4. Лена (2/2)

— Тебе что-то не нравится, солнышко?

И, прежде чем Лена успела хоть что-то ответить или сделать, приблизился к ней, схватил, потянул — резинка Лениных шорт больно впечаталась в спину — и предупредил:

— Я же пока просто играю, солнышко. Ничего такого. Но если будешь меня злить…

Он резко перехватил Лену, повалил ее на кровать, уселся сверху, основной вес удерживая на собственных коленях, но все равно сдавливая живот, одной рукой завел ей руки наверх, а второй стиснул грудь.

Лена заскулила, не смея показывать страх, но и не чувствуя сил его не показывать.

Больше Кирилл с ней ничего не сделал — просто слез и, насвистывая, ушел из комнаты, снова делая вид, что ничего и не было.

Лена рассказала о произошедшем маме в тот же вечер, пока Кирилл курил на балконе, но мама не поверила — он же такой хороший, он не мог!

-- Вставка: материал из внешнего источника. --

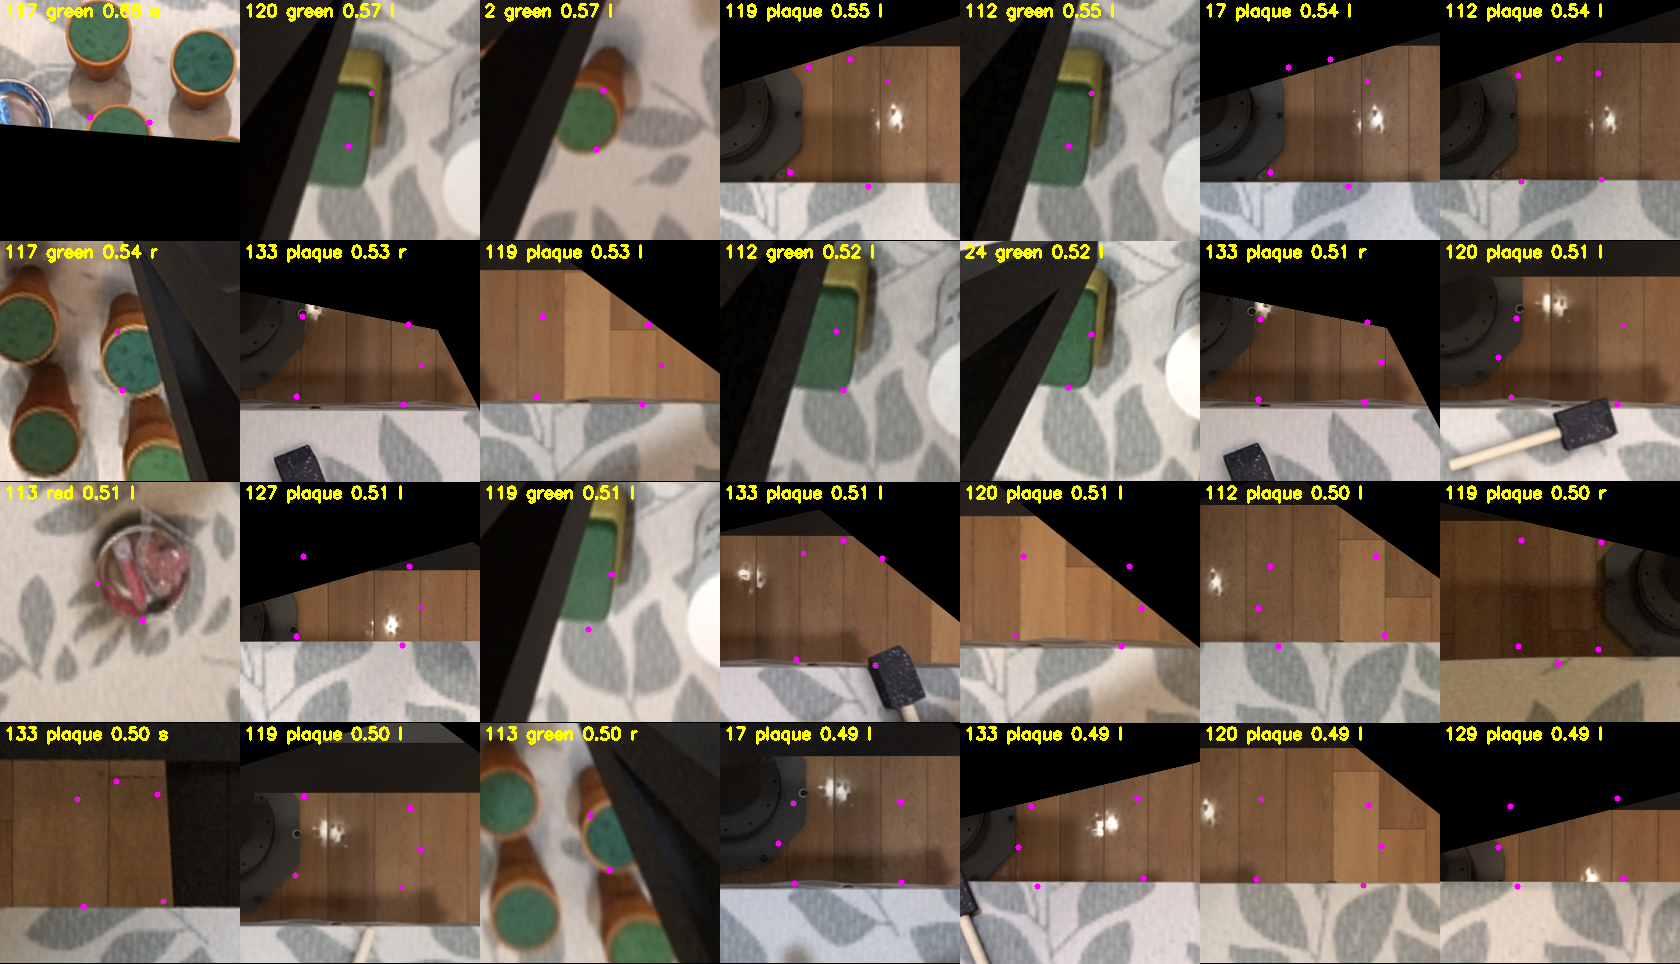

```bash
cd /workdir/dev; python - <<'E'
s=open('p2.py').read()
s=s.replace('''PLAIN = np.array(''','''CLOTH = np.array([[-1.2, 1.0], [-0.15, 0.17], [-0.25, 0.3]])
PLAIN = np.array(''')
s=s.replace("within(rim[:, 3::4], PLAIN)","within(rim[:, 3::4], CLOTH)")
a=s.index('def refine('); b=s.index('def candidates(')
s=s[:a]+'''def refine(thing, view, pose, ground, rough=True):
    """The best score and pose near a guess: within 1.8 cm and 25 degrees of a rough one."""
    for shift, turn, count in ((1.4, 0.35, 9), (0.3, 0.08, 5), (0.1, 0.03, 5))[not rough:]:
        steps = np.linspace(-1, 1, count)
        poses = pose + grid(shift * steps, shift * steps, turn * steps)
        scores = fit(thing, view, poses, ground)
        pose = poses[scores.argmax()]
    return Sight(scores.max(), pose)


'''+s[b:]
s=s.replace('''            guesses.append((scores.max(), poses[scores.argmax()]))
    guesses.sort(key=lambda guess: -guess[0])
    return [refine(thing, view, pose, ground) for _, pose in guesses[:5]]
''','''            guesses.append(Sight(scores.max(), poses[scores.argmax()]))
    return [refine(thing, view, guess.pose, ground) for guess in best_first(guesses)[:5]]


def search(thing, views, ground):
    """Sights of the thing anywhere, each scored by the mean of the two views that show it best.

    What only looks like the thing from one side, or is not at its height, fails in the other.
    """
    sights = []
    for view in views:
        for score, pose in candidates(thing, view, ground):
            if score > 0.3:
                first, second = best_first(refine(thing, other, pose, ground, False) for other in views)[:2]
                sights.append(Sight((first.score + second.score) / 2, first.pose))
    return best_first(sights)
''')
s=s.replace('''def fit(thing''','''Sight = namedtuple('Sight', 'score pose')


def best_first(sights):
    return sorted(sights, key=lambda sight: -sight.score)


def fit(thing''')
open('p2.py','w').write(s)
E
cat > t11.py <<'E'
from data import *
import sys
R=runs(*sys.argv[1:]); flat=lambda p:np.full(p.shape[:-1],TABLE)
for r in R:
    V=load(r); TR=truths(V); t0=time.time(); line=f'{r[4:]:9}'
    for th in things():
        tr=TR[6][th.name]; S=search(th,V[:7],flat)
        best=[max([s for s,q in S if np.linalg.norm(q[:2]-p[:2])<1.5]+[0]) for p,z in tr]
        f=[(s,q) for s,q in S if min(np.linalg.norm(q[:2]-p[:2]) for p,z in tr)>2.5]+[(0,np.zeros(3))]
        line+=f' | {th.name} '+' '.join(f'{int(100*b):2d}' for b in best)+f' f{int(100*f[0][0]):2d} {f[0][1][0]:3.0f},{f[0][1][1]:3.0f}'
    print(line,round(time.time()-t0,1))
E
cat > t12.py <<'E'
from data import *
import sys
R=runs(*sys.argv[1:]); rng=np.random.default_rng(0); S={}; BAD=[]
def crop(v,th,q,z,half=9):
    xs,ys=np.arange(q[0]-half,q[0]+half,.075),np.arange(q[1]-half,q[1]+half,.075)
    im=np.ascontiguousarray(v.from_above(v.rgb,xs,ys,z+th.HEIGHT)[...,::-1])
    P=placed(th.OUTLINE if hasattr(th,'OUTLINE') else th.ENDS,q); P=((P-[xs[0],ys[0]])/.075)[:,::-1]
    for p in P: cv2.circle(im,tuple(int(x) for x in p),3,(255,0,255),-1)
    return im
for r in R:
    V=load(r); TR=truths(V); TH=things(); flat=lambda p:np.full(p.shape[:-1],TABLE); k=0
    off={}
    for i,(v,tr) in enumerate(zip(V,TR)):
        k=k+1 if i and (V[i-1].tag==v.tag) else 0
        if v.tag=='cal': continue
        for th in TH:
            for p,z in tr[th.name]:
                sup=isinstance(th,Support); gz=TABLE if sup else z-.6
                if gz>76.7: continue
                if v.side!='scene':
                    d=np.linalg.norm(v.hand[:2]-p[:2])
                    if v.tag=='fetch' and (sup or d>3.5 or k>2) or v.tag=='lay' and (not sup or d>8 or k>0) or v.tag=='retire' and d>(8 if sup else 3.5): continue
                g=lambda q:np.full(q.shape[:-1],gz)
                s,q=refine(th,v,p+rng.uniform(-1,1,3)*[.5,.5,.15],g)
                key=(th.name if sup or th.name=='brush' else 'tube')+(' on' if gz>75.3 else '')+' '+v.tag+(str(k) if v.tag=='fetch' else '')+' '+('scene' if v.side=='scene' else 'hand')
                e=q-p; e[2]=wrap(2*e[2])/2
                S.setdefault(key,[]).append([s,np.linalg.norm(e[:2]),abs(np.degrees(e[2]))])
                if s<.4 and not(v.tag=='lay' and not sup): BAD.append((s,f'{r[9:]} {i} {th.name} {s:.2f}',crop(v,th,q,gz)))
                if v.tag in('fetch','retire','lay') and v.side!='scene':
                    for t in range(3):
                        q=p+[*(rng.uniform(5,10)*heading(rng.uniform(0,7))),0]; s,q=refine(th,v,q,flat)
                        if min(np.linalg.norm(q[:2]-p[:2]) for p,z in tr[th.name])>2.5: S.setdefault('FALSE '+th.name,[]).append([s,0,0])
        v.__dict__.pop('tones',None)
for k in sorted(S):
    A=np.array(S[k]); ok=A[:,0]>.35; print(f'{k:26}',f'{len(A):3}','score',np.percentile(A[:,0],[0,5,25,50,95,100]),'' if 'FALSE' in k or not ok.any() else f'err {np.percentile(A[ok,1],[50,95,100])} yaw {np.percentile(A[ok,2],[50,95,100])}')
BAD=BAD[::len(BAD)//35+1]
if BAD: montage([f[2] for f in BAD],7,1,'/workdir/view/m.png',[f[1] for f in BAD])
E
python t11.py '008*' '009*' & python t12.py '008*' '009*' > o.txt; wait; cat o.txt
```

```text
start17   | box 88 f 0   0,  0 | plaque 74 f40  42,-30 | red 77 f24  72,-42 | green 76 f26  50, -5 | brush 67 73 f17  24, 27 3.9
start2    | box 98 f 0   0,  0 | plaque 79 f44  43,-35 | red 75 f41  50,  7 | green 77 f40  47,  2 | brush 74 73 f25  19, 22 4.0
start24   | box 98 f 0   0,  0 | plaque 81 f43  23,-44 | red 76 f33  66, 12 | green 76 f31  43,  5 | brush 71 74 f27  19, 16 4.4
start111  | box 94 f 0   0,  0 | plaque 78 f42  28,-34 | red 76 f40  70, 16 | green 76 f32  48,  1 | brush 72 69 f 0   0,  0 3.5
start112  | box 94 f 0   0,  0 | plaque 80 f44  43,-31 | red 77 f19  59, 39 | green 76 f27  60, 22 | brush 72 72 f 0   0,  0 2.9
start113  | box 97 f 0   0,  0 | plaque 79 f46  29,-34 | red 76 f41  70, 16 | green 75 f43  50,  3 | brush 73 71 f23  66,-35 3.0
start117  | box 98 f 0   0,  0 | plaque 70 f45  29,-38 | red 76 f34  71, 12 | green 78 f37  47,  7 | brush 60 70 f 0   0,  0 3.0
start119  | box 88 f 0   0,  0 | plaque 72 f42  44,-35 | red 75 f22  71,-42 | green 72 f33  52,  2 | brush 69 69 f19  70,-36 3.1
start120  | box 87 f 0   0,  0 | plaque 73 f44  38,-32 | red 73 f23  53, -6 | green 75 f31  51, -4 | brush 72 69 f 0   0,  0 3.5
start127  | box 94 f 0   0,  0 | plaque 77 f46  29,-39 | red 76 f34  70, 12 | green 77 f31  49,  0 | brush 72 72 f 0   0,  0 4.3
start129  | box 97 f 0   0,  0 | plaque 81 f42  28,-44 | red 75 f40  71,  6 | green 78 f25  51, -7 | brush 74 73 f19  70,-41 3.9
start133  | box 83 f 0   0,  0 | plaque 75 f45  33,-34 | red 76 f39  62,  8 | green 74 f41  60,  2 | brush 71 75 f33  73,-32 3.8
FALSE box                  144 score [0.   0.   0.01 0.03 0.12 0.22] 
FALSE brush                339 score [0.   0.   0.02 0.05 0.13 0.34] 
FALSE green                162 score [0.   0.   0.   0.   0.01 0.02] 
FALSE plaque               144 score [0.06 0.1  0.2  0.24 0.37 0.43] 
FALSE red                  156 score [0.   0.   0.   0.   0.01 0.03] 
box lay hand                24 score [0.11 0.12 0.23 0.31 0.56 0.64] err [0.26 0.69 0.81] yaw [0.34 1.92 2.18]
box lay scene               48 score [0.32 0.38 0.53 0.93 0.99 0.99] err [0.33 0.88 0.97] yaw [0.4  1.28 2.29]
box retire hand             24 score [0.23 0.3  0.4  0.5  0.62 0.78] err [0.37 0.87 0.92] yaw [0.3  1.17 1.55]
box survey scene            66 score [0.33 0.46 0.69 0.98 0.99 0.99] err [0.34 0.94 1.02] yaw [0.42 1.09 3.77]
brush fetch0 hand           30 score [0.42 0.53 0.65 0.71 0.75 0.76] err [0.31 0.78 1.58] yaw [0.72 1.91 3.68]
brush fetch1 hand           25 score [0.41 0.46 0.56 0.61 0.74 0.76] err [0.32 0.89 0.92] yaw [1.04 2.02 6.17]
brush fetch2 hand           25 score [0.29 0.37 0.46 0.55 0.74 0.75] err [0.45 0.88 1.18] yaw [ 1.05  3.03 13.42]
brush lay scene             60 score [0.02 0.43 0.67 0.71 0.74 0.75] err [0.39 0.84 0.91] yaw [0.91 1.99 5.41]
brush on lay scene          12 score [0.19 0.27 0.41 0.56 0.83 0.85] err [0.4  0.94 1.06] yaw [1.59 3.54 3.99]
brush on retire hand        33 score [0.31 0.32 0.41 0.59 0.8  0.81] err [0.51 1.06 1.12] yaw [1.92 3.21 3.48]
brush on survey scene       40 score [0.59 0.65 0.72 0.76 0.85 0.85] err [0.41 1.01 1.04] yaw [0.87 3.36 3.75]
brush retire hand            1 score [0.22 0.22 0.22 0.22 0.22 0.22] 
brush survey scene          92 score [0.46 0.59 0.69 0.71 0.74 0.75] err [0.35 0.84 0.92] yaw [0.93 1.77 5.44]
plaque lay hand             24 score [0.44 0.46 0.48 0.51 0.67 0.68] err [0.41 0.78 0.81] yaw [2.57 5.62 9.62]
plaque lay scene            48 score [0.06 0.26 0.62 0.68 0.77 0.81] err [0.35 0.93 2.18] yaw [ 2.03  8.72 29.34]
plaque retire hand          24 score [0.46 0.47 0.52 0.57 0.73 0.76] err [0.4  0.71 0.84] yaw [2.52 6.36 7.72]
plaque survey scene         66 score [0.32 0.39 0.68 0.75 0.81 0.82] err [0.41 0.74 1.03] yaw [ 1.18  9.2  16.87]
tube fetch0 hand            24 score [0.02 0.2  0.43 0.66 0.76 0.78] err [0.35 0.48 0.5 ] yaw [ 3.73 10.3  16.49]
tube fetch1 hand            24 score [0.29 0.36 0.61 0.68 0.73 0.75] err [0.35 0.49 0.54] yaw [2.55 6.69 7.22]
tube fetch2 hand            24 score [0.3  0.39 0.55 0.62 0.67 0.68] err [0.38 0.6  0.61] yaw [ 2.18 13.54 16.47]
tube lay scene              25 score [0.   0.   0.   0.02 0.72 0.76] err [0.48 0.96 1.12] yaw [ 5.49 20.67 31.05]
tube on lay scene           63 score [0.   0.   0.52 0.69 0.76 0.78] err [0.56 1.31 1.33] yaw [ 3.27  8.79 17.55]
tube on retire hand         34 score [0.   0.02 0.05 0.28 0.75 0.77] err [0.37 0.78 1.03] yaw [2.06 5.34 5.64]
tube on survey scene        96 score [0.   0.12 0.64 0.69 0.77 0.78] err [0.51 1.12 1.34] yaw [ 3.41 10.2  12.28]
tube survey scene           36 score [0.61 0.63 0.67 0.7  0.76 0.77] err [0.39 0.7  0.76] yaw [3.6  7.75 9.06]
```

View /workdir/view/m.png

А на следующий день все повторилось, только в этот раз Кирилл повалил ее на живот и стянул шорты с трусами.

— Ты ведь такая красивая, — говорил он, сидя на Лене спиной к ее голове и, кажется, даже не замечая ее слабых попыток дотянуться и стукнуть его, — обидно будет это портить, понимаешь?

Лена не понимала — она ревела, просила оставить ее, слезть, не трогать, и Кирилл послушал.

Больше Лена маме не жаловалась — боялась. И Кирилл держался — шлепал, целовал, обнимал, но не больше.

Новость о том, что мама взяла для нее путевку в лагерь, они с Кириллом восприняли по-разному: Лена — как заслуженный отдых от своей жизни, Кирилл — как каторгу. Правда, сказал он об этом только Лене — в ночь перед ее отъездом, когда мама уже спала. И лег к ней, добавив, что будет очень скучать.

К вожатой в лагере Лена бежала так, будто у Кирилла и правда были шансы ее догнать и вернуть, и даже мамино обиженное «а поцеловать?» не заставило ее вернуться или хоть замедлиться.

Впереди были две недели нормальной детской жизни, и Лена собиралась их выпить до дна, облизав стакан, раз уж добавки взять вряд ли получится.